Никифоров скривил рот в ухмылке:
– Ну а если не сдадимся, что тогда?
– А тогда… Ты же и сам понимаешь, чем все это для вас кончится…
– Когда это еще кончится… – У Никифорова начал заплетаться язык. Подтянувшись на локте вплотную к Бекреневу, он жарко задышал ему в лицо: – Тогда хоть один паспорт сделай, на меня одного. Сгину из этих краев – не услышишь, не увидишь больше…
– Паспорт оформить не могу. – Бекренев старался говорить спокойно, дружески-назидательно. – Послушайся хоть раз в жизни доброго совета, Иван: выходи с повинной. Все равно ж, рано или поздно, твоя песня оборвется.

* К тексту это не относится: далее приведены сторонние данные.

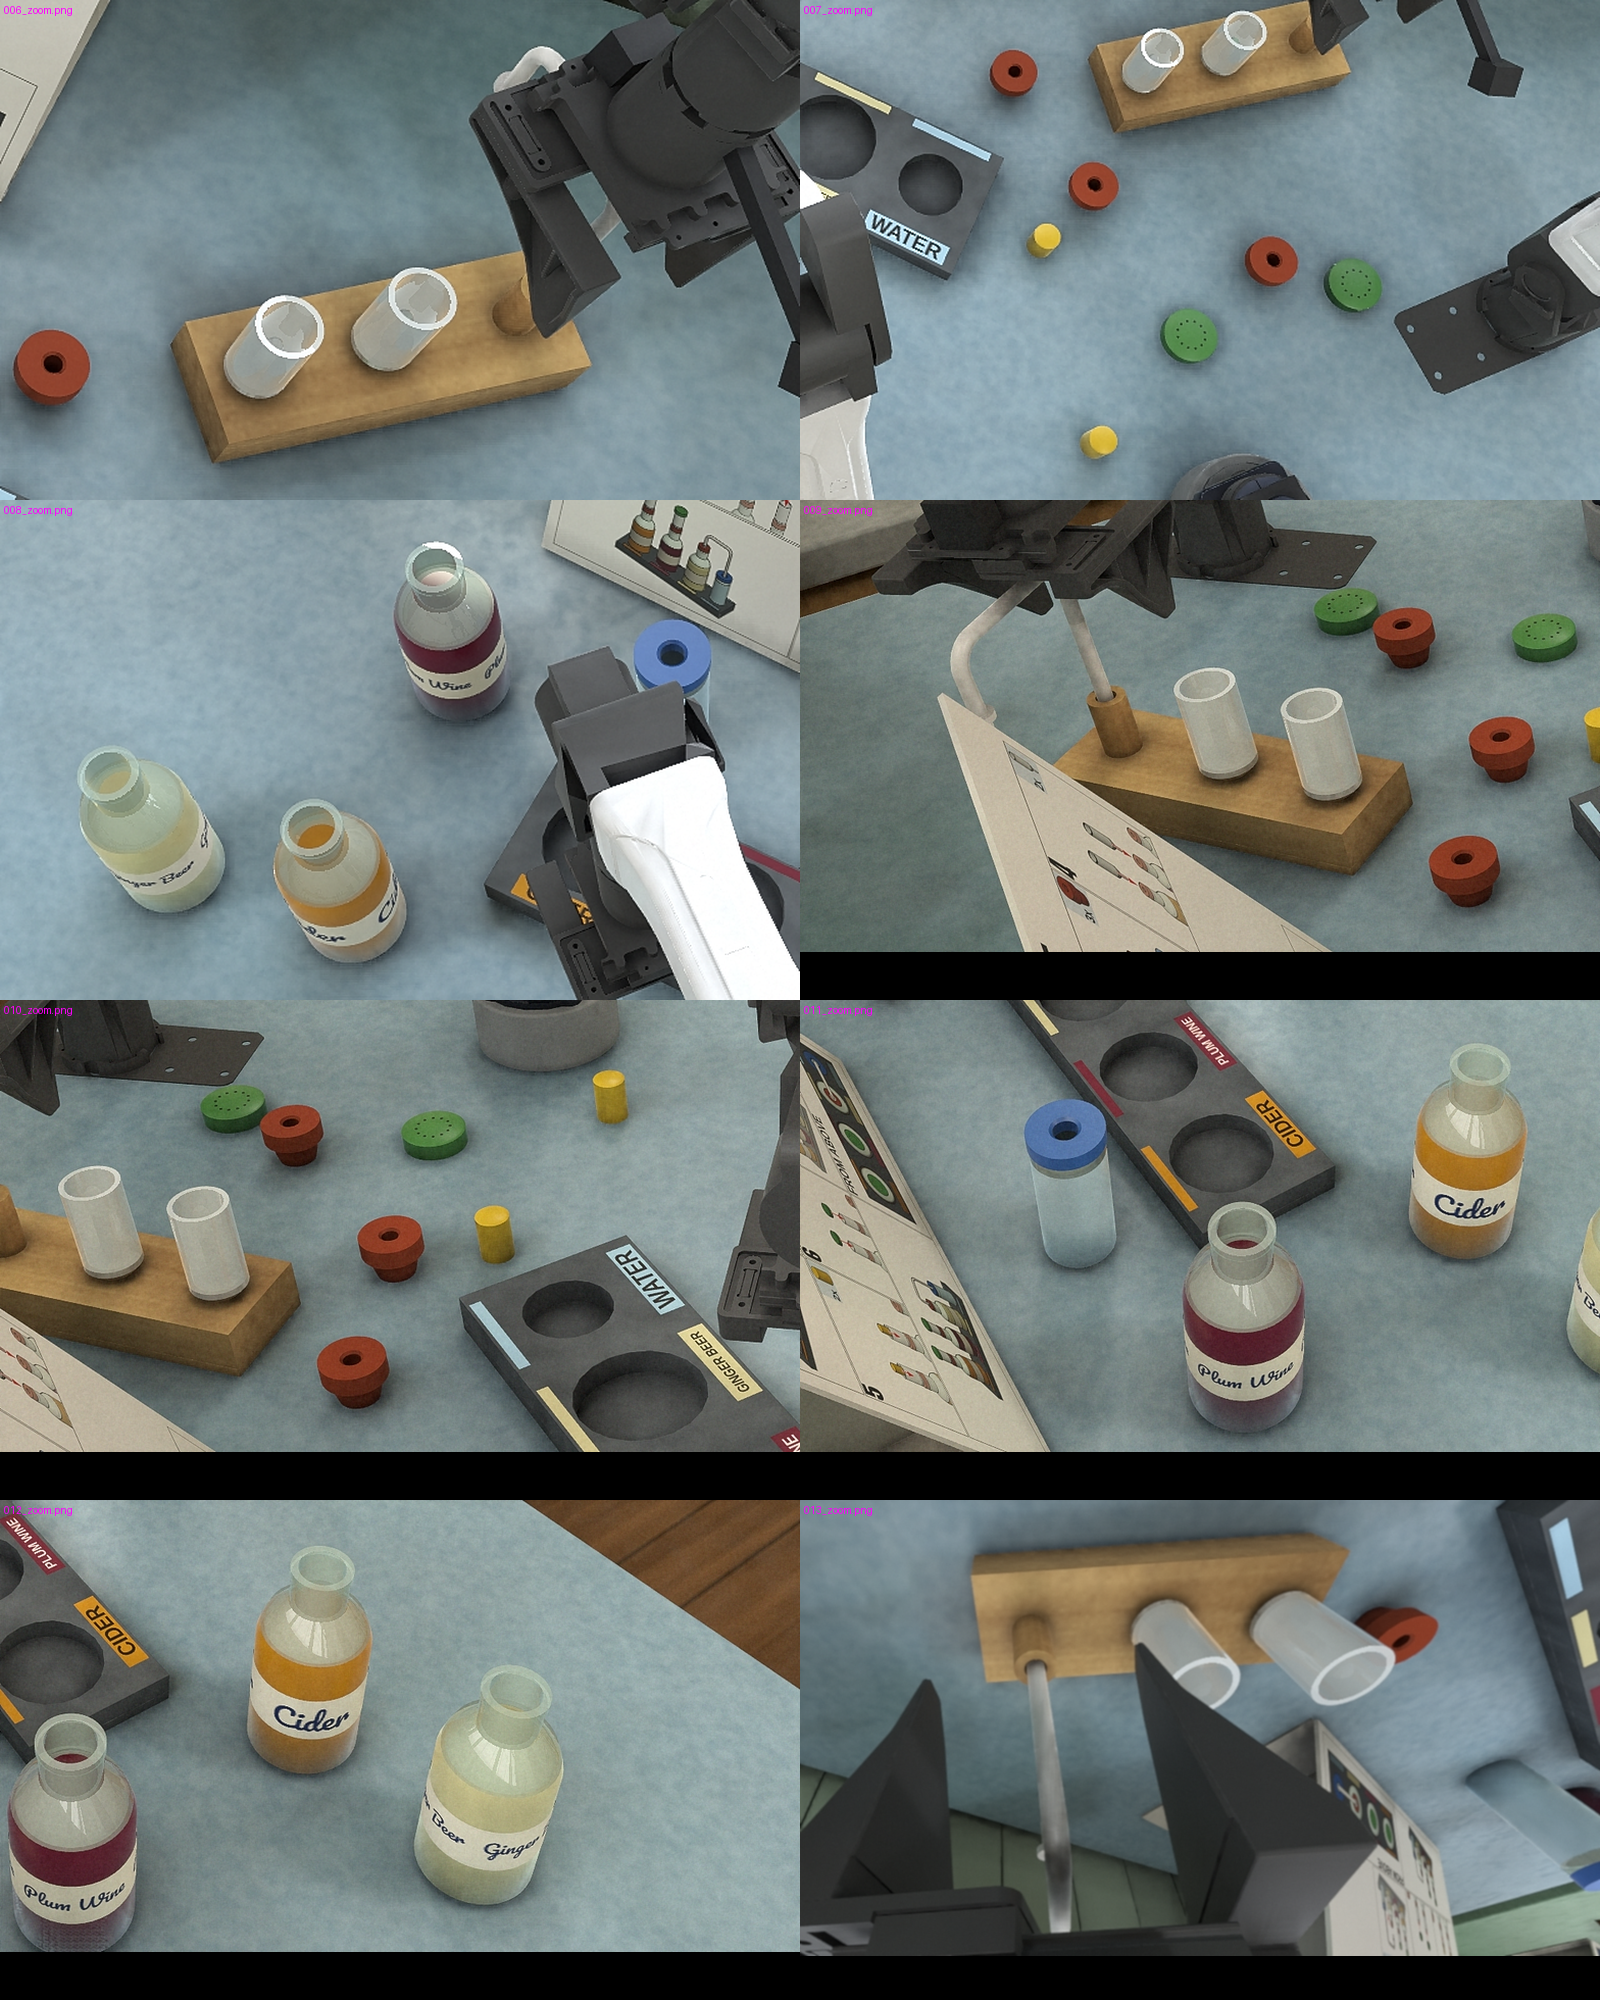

От взгляда Бекренева не ускользнуло, как Никифоров, перетягиваясь на руках на прежнее место, уселся поближе к «шмайсеру» – теперь в полруки тот от него. И еще уловил в этот миг Бекренев неясный шум, перемещающийся по кустам вдоль прогалины. Так и есть – засада!
– Ладно… значит, не договорились, – угрожающе произнес Никифоров и придвинул «шмайсер» к бедру. – Только как бы твоим мильтонам теперь уж без тебя не пришлось воевать…
Как ни готовил себя Бекренев к самому худшему, но от этой недвусмысленной угрозы он невольно вздрогнул. «Вот они, эти решающие секунды. – Мозг Бекренева лихорадочно работал. – Опередить, убить немедля!»
Стараясь не выдать своего волнения, Бекренев кивнул на сидящую в стороне Ольгу:
– Скажи ей, чтоб отвернулась: по нужде бы надо. И сказать тебе еще кое-что нужно…
– Ольга! Отвернись-ка! А то начальник от страха еще в штаны напустит, – зашелся в пьяном смехе Никифоров.
Бекренев медленно встал, отошел на два шага за спину Никифорова, отвернувшись, согнулся, нащупал холодную рукоятку браунинга, осторожно потянул его из-под ремешка и, резко крутанувшись на каблуках, навскидку выстрелил раз за разом в затылок бандита. Никифоров ткнулся лицом в землю, засучив ногами. Дико закричала Ольга. Пригнувшись, выставив вперед голову, Бекренев ринулся к ней, одним ударом кулака повалил на землю, подхватил автомат и, так и не увидев кобуру с пистолетом, упал на мох, обдирая грудь и руки о корни и сучья. В ту же секунду, а может быть мгновением раньше, с противоположной стороны прогалины, там, где остался лежать Никифоров, застегали выстрелы, срезанные пулями ветки посыпались на голову и спину Бекренева. «Только бы успеть оторваться!» – торопил себя капитан, продираясь сквозь заросли к тропинке, по которой час назад его привели сюда.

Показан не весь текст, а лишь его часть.